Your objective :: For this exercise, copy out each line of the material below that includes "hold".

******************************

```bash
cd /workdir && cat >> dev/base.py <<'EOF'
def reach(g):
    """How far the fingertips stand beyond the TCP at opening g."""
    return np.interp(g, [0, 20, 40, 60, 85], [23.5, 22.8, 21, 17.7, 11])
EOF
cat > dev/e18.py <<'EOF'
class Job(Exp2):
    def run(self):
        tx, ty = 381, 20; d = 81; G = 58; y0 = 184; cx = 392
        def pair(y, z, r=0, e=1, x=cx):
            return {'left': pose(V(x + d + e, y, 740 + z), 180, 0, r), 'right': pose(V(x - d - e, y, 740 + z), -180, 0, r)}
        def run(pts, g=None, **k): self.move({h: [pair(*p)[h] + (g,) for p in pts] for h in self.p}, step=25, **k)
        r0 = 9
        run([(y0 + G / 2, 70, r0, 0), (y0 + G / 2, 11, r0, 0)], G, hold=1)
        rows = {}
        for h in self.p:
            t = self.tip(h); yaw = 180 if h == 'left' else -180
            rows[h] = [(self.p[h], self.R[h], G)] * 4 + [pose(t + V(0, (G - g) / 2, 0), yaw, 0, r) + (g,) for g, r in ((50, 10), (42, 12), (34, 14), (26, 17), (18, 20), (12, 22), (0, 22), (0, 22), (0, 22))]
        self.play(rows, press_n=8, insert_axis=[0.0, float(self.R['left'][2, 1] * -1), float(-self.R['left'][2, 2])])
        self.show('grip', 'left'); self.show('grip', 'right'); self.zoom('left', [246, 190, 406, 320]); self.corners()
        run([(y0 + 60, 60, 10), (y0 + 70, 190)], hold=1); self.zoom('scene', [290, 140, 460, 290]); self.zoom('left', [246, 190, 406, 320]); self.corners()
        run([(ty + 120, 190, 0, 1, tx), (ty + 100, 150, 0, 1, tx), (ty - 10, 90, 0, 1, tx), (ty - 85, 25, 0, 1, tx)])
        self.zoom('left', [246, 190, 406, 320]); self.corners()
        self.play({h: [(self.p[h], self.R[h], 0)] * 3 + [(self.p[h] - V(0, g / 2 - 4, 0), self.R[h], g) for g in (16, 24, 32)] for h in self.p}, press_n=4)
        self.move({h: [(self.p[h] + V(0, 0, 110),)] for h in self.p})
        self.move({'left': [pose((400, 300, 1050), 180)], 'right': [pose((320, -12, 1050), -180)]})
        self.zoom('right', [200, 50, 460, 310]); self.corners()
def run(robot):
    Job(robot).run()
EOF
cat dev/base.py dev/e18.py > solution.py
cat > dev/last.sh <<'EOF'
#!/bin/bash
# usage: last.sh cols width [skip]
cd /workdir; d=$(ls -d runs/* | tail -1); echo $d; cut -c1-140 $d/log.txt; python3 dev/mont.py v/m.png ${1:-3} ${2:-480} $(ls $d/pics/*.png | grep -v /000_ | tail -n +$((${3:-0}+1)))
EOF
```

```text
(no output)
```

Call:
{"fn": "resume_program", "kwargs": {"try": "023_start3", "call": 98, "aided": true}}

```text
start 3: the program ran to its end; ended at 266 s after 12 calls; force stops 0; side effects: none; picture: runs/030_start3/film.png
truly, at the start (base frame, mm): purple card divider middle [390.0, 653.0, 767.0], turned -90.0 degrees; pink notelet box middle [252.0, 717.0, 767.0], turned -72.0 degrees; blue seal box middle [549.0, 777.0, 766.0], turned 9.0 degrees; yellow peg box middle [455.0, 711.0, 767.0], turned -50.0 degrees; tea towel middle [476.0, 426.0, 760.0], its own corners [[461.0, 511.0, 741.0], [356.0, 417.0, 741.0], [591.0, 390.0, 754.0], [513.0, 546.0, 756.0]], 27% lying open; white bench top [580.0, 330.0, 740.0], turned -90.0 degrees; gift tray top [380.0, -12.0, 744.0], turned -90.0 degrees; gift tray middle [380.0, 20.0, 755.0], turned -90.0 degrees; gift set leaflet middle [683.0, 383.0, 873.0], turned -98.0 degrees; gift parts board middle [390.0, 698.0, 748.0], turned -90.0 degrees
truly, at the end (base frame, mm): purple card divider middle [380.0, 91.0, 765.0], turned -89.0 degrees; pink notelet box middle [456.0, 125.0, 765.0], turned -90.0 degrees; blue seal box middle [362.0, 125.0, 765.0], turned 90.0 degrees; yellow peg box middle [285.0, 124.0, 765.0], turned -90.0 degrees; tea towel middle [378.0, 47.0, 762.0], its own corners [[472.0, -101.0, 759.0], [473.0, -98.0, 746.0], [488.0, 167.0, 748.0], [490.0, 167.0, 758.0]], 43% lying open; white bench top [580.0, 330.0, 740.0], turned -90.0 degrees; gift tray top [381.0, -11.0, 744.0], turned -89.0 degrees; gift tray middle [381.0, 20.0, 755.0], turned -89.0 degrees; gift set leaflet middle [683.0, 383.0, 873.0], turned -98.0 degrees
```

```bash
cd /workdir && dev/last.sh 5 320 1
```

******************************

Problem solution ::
        run([(y0 + G / 2, 70, r0, 0), (y0 + G / 2, 11, r0, 0)], G, hold=1)
        run([(y0 + 60, 60, 10), (y0 + 70, 190)], hold=1); self.zoom('scene', [290, 140, 460, 290]); self.zoom('left', [246, 190, 406, 320]); self.corners()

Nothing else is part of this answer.